What's the dope on 3D HDTVs?

I recently saw a demo of Samsung’s new 3D HDTV; the 3D effects were excellent and of course much better than the red/blue lens method. But looking at the screen sans 3D glasses, I didn’t see anything about the display that seemed all that special. By that I mean I think a DVD would be easy to produce with the requisite dual-images or whatever for display on any HD monitor. Why the need for a special TV?


AFAIK, in a nutshell, what you are actually getting is a screen and glasses that switch in sync. You get a left eye image 60 times a second, and a right eye image 60 times a second, and the glasses only let you see one or the other at a time. This all happens faster than your eye is able to detect. As this is the dope, I hope someone with more knowledge than I comes along shortly :slight_smile:

Right, the source of the video stream (whether a PC or a blue-ray player) needs to be outputting a 120hz stream. you need a TV (and a connection) capable of handling that bandwidth. most current 120hz Tv’s can’t do 3d by the way. They can’t handle that type of bandwidth, instead what they do is interpolate frames into standard 60hz streams.

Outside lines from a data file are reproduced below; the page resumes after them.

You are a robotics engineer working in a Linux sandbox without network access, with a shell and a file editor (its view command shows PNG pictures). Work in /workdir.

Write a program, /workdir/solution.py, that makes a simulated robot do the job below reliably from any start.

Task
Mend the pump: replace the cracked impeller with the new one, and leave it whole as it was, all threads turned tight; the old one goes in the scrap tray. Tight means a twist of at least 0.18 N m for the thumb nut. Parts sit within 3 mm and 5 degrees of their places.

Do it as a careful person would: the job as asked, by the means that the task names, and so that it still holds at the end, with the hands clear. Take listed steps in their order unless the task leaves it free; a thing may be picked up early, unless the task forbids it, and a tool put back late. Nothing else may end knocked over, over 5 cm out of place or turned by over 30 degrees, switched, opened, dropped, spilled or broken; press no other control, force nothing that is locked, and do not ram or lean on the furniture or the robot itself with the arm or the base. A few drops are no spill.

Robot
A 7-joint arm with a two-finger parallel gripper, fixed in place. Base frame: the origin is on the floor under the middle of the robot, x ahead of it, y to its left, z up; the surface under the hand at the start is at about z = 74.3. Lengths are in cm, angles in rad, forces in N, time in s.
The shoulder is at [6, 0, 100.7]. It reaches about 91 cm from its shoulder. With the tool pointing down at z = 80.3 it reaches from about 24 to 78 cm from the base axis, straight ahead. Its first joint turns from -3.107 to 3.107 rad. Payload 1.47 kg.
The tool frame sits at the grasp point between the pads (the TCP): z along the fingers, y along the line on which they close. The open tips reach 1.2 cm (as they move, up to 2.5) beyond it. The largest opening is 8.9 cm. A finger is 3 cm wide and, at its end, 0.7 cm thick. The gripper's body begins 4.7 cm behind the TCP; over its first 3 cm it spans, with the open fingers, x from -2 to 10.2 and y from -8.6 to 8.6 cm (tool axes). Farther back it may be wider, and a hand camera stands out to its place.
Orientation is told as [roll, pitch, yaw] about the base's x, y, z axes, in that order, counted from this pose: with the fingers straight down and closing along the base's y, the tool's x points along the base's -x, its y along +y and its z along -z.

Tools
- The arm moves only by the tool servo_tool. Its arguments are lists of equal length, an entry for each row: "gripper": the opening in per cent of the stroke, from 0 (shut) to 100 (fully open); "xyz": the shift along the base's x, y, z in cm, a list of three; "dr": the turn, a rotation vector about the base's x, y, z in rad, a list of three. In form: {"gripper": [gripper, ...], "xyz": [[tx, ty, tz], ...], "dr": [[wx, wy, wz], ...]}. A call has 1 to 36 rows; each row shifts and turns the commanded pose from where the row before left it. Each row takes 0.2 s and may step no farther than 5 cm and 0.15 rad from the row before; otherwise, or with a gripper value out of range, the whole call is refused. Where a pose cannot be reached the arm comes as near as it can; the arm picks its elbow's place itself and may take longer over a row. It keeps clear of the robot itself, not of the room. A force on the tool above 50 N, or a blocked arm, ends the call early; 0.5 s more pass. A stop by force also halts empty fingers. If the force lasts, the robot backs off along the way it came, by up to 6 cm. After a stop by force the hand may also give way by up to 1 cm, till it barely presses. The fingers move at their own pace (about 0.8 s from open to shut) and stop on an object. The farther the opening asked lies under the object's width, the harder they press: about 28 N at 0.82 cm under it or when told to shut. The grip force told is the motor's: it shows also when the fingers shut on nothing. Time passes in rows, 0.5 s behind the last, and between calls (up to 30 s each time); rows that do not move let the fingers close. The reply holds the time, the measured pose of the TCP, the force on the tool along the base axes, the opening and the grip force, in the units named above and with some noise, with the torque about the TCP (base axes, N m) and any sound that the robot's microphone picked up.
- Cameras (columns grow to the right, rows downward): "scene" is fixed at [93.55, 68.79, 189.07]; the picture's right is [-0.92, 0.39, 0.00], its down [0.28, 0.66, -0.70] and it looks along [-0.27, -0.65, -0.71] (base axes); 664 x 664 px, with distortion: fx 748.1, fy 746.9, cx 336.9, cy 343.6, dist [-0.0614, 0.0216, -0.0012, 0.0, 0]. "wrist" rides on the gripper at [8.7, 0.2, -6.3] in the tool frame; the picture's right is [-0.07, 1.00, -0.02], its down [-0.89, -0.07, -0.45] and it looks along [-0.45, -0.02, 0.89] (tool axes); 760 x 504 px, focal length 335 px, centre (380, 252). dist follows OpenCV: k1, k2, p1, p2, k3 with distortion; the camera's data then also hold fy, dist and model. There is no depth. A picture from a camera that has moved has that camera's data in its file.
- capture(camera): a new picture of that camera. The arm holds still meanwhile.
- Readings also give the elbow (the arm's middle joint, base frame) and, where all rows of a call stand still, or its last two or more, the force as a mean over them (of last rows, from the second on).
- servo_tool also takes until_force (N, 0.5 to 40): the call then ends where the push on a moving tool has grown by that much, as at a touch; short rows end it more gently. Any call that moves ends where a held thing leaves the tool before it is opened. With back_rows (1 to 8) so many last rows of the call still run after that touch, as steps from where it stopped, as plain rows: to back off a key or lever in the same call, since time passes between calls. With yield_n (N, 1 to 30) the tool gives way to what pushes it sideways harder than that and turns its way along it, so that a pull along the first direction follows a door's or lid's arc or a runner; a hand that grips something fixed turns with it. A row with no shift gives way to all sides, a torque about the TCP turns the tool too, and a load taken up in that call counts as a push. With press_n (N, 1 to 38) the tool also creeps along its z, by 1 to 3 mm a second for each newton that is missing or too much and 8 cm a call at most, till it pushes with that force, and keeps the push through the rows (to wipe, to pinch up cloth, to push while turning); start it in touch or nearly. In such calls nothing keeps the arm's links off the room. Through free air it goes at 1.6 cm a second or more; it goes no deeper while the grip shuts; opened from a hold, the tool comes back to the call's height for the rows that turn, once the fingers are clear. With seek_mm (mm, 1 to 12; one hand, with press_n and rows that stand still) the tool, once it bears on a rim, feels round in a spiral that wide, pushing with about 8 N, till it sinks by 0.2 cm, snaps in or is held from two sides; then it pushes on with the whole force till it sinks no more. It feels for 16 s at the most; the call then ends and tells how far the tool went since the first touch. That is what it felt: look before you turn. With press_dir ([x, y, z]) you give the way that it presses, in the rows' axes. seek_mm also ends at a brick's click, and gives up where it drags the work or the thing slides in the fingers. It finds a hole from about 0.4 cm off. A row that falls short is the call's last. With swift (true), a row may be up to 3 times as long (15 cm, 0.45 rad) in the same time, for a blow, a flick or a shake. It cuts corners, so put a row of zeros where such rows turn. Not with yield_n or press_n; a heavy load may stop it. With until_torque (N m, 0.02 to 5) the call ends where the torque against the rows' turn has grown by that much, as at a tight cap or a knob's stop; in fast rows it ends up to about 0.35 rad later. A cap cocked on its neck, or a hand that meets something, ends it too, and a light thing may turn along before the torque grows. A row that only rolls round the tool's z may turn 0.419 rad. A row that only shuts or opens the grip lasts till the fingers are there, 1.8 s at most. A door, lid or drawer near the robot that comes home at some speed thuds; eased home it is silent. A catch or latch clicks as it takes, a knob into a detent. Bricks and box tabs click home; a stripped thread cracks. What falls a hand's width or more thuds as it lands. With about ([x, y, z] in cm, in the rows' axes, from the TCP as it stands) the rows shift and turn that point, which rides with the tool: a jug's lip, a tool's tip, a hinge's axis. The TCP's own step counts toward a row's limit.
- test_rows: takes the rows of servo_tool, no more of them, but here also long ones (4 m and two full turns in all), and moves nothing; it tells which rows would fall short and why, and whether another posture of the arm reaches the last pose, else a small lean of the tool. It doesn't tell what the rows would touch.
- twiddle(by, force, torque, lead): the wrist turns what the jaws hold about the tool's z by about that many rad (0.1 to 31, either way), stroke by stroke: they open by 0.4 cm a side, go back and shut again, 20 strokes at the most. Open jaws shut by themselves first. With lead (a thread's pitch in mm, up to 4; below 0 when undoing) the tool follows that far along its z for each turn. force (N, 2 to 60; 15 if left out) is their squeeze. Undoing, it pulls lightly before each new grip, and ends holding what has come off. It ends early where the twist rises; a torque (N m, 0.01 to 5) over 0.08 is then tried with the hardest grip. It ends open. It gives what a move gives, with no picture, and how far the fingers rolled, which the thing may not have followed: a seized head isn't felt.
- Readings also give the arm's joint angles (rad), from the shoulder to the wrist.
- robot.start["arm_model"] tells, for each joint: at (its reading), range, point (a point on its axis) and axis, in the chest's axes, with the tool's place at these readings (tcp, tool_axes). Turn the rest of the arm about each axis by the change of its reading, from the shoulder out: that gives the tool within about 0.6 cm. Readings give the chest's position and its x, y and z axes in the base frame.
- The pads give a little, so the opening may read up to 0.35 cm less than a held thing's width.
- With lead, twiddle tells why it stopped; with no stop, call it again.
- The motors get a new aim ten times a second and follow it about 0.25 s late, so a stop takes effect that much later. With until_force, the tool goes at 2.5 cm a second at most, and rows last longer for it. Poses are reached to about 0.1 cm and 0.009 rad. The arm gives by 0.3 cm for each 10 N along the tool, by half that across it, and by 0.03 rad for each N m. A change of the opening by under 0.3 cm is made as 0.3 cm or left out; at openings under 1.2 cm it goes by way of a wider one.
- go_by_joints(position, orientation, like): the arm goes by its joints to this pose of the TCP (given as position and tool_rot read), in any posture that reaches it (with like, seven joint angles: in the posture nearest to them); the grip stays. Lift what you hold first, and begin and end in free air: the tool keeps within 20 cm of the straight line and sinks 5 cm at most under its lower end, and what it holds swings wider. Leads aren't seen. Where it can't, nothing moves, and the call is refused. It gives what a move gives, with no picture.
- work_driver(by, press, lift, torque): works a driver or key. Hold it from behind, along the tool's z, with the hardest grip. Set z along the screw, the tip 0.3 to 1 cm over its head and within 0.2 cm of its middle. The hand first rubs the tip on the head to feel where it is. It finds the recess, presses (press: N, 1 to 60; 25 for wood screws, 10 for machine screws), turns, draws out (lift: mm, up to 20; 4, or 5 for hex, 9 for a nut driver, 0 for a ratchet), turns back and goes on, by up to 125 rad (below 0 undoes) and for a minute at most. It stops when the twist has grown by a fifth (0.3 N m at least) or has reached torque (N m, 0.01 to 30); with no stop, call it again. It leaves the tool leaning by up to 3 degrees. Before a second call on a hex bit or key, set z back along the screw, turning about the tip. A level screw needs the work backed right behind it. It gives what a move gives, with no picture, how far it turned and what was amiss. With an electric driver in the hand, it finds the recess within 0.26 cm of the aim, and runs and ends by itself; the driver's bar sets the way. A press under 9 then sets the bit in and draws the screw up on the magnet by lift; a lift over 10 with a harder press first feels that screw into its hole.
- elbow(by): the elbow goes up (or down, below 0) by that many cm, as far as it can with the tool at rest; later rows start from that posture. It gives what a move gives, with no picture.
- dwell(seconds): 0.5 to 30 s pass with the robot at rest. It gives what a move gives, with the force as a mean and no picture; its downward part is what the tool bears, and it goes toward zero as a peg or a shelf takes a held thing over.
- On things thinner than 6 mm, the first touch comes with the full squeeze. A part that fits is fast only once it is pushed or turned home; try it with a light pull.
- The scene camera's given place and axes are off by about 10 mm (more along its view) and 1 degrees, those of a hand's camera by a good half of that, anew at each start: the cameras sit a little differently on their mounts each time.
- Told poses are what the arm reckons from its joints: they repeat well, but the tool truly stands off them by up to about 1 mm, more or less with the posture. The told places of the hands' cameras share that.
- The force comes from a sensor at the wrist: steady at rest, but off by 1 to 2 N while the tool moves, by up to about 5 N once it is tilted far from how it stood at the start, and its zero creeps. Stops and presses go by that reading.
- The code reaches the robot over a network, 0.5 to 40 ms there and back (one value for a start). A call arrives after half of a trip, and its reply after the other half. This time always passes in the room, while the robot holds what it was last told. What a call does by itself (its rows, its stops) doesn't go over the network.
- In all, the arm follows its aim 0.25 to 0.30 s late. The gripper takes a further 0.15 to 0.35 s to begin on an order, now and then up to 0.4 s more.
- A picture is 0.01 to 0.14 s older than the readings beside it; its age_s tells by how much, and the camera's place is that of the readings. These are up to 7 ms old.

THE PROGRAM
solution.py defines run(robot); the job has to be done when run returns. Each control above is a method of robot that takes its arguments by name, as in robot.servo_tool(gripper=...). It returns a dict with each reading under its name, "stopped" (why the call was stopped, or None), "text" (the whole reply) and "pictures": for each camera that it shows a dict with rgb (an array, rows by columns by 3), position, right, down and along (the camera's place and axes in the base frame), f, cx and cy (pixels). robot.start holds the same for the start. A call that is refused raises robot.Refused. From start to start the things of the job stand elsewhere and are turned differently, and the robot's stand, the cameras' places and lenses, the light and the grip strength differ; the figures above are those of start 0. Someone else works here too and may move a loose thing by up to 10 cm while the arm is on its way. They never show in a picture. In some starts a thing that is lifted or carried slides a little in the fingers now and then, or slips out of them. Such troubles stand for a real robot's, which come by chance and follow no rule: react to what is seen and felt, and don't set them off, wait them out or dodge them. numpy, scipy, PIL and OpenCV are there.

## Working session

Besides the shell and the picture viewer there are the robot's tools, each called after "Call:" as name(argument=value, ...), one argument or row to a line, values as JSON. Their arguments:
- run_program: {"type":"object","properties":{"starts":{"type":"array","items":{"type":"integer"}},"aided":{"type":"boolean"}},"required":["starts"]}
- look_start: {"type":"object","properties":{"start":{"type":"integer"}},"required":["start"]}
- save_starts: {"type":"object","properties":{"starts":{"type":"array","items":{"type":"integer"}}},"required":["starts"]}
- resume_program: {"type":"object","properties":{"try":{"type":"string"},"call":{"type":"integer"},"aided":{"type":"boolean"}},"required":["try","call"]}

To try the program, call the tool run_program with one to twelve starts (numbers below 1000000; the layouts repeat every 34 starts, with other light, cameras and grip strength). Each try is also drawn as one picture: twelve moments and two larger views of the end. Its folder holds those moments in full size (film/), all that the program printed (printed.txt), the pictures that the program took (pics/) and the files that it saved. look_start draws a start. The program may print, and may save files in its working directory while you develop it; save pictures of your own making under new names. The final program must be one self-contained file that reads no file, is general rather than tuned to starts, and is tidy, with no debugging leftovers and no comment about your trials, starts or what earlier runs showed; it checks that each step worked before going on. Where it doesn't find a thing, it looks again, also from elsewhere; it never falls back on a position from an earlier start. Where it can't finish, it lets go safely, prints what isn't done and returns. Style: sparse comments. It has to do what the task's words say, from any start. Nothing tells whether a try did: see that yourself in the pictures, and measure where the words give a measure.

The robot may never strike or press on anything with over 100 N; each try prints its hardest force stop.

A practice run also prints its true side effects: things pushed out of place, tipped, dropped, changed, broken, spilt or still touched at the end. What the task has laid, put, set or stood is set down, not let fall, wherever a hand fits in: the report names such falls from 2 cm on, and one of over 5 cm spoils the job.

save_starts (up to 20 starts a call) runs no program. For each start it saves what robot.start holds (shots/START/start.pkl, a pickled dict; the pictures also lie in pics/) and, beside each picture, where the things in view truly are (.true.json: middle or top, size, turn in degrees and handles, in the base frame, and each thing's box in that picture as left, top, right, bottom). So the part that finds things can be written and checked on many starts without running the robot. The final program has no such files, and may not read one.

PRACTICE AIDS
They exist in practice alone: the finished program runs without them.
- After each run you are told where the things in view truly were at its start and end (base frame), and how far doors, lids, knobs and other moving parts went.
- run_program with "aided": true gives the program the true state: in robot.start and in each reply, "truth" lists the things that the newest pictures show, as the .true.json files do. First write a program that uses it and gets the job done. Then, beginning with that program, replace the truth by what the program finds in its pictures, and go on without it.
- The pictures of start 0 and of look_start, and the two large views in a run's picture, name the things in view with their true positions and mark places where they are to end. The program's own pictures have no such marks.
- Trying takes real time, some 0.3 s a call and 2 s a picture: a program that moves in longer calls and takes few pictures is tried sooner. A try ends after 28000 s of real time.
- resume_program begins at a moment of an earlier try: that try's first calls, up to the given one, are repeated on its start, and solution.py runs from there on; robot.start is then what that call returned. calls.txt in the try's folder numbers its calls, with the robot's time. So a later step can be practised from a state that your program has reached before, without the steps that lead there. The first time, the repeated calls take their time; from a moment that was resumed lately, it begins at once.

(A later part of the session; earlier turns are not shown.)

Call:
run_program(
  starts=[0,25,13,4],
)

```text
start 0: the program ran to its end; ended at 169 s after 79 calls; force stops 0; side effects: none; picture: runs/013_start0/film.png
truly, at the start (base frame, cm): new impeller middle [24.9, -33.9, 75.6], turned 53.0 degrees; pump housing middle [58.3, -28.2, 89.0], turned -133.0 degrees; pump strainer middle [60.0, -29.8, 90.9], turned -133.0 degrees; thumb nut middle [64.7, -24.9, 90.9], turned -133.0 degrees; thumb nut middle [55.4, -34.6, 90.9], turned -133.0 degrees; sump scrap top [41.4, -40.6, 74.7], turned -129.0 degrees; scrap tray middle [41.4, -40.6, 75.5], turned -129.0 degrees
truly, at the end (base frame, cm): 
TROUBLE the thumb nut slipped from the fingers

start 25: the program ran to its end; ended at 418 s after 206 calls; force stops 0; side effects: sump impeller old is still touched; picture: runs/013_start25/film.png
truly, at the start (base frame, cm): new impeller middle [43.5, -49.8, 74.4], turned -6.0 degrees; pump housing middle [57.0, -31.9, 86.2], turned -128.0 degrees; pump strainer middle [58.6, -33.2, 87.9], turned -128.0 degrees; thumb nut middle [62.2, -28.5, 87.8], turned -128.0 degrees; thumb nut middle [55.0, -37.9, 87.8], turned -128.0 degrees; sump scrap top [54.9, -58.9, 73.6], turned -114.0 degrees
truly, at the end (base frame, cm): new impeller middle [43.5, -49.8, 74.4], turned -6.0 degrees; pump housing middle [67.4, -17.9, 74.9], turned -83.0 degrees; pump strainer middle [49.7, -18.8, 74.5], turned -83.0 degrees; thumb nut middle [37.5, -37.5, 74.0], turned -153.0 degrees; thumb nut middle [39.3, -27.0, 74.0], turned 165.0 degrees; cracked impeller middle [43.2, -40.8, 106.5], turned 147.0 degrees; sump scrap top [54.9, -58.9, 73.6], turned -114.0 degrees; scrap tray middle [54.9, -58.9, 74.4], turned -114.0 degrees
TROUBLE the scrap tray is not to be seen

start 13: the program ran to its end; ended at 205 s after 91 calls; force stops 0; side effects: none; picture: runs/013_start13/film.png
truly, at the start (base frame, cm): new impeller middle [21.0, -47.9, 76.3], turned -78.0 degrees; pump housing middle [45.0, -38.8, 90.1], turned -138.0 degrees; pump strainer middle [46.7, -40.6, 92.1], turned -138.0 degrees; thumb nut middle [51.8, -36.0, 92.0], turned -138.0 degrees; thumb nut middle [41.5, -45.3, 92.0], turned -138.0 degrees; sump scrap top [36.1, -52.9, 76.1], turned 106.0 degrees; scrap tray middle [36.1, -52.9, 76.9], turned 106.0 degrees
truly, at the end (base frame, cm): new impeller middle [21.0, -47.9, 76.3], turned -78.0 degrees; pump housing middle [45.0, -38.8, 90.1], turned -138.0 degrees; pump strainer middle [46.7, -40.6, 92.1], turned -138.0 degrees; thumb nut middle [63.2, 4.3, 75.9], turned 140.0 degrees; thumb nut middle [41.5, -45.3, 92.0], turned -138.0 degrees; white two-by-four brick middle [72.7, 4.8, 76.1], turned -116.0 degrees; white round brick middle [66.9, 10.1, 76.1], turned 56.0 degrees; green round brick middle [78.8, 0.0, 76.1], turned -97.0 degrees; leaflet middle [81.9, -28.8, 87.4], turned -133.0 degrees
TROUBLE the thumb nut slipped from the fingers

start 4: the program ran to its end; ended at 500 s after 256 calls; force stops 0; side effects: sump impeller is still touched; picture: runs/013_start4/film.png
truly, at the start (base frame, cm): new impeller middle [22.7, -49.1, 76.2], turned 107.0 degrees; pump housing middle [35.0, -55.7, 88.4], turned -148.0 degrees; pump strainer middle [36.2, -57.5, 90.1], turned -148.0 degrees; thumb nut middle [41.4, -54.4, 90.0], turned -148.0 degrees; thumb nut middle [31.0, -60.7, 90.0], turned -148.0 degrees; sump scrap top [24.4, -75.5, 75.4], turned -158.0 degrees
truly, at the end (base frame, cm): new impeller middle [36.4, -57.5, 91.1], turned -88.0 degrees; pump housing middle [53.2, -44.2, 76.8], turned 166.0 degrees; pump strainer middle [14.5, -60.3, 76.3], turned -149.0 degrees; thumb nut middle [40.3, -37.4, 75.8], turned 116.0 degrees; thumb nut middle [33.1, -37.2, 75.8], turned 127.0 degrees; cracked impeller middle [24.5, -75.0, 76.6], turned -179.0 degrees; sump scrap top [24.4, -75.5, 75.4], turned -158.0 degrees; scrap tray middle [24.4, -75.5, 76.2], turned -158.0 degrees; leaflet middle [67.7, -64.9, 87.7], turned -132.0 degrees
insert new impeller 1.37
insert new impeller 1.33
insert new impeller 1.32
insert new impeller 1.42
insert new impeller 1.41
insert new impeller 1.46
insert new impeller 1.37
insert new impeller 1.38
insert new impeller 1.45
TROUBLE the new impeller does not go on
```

In addition to the high speed screen & shutter glasses systems there can be passive polarized systems. These have special screens, they use two screens on top of each other if I’m not mistaken, where each screen emits light that can be blocked by a different filter so you have one over each eye.

And there’s also systems where the 3d can work with out glasses. But I can never remember how they are supposed to work.

Yeah. The key is having a display device that handle double the normal number of frames per second.

Another interesting thing you can do with a 3-D TV is let two viewers watch different programs at the same time on the same screen. Instead of configuring the glasses to alternate between the left and right eyes, you set them up so both eyes see the same frame, but you alternate frames between viewers. One person needs to wear headphones though … .

You also need some way for the TV to communicate with the glasses, so they can synch up. Nowadays, that’s probably Bluetooth.

Ignorance fought! Thanks, all.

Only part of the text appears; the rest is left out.